How cloud encryption can provide security without disrupting functionality

by David Shepherd, Vice President Asia Pacific and Japan at Bitglass

Credit: ID 114230736 © Setiawanarief111 | Dreamstime.com

Today, most companies have shifted how they operate in order to pursue the many benefits that can be found with public cloud applications. However, this shift has also introduced a number of previously unseen data security and compliance issues. This is because many of the most popular cloud applications provide very little visibility or control over how sensitive data is handled once in the cloud. Regardless, users are simply expected to trust that their data is being kept secure within these apps. 

Of course, many IT departments are overjoyed with this approach because it takes a significant amount of stress out of operationalising business applications. However, for security teams, it has the opposite effect. Without visibility and control over data flowing to and stored within cloud apps,  it is hard to ensure that corporate information is truly secure. As such, security teams have sought to leverage encryption techniques as a way to shore up protection of data in the cloud.

The primary driver for cloud encryption is the need to ensure that intellectual property, trade secrets, and regulated data (such as customer payment card information) is indecipherable and unusable if stolen in a breach or accessed illegitimately. For others, they are led to cloud encryption by data residency concerns, meaning that they want information to be secured wherever it is physically stored. In apps like  Salesforce,  this information exists as structured data (fields or columns). In file sharing apps like Box, it  is stored as unstructured data (files). In both cases, the most commonly used tool for encryption is a cloud access security broker (CASB). 

Encrypting data in the cloud can be tricky

CASBs mediate connections between cloud apps and the outside world via a combination of proxies and API connectors to applications. In doing so, they create a focal point of visibility and control for cloud applications in use, with controls taking the form of data  loss prevention, contextual access control and all importantly, encryption of cloud data at rest. 

Unfortunately, using  a CASB for encryption is not without its challenges. In  order to preserve  application functionality after data is encrypted, some  CASBs actually reduce the strength of the encryption. When data is encrypted, the application is unable to read the encrypted data and therefore loses the ability to do anything with it. The  Search function is perhaps the best example of this. If a  customer file is encrypted and a sales person attempts to  search for it, the application would not be able to read the file and therefore the search function would be  broken. Reducing the encryption strength allows a CASB vendor to “crack” its own encryption in order to allow critical functions like search. 

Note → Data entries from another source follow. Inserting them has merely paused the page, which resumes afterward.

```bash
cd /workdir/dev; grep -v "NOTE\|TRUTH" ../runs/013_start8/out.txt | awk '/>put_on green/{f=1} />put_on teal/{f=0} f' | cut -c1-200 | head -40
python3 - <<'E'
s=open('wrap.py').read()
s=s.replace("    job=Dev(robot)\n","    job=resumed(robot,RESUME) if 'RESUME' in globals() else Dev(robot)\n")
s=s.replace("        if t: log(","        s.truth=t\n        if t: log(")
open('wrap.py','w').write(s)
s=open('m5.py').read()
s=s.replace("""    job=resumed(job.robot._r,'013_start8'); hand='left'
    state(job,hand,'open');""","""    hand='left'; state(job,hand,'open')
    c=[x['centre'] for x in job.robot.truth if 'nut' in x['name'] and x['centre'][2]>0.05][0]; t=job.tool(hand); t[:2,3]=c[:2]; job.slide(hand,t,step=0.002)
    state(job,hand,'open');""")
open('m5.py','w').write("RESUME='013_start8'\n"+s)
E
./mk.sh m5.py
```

These functionality issues can seriously impede the productivity benefits of adopting cloud applications in the first place. And so, some CASBs “solve” the issues by  limiting the strength of the cryptographic algorithm used. Of course, in doing so, it severely impairs the overall effectiveness of the encryption, making data much more vulnerable.  This  has  left many businesses with a difficult trade-off between lost functionality or sub-optimal security,  neither option being particularly appealing.

Solving the security and functionality trade-off

The latest development in cloud encryption is one that takes a “split index” approach to searching  cloud-based data, which gives businesses the best of both worlds. When first deployed, API connections are used to analyse cloud  applications in use, identify sensitive data, and let the business decide  exactly what it wants to encrypt. The  CASB will then replace all sensitive data with copies that  have been encrypted. The business retains control over the encryption keys in this scenario. The encrypted data can then be stored in the cloud app or on premises. In the latter case, the only thing stored in the cloud application is an encrypted pointer to where the data lies in the local data store.

The split index  approach preserves search by moving the search functionality from the app to the CASB. As data is encrypted, an encrypted local search index is generated on  premises, with pointers to the encrypted data associated with the relevant keywords in the index. When a user searches for data, the search query is executed against this local index, returning all of the associated pointers to the CASB. It then searches the application for those pointers and retrieves the encrypted files or records, decrypting the data for the user on the fly.

From there, sensitive data is divulged on a need-to-know basis. Because it’s encrypted in the app, it’s not readable by prying eyes such as the rogue cloud vendor employee or the occasional over-reaching government entity. Even within the  business, access is provided by policy,  giving the security team complete control over who can access what and when. This has become even more critical since the introduction in Australia earlier this year of the Notifiable Data Breaches scheme that has made it a requirement for organisations to publicly announce a data breach if sensitive personal data has been compromised. 

For many businesses, there can be a resentment within security teams over public cloud applications because of the data security headaches that they can pose. Cloud encryption offers a solution to this situation, but businesses shouldn’t have to choose between app  functionality and data security. The split  index approach to encryption enables businesses to benefit from public cloud applications without causing problems for their IT security teams, meaning that employees are allowed to work efficiently and data is kept safe.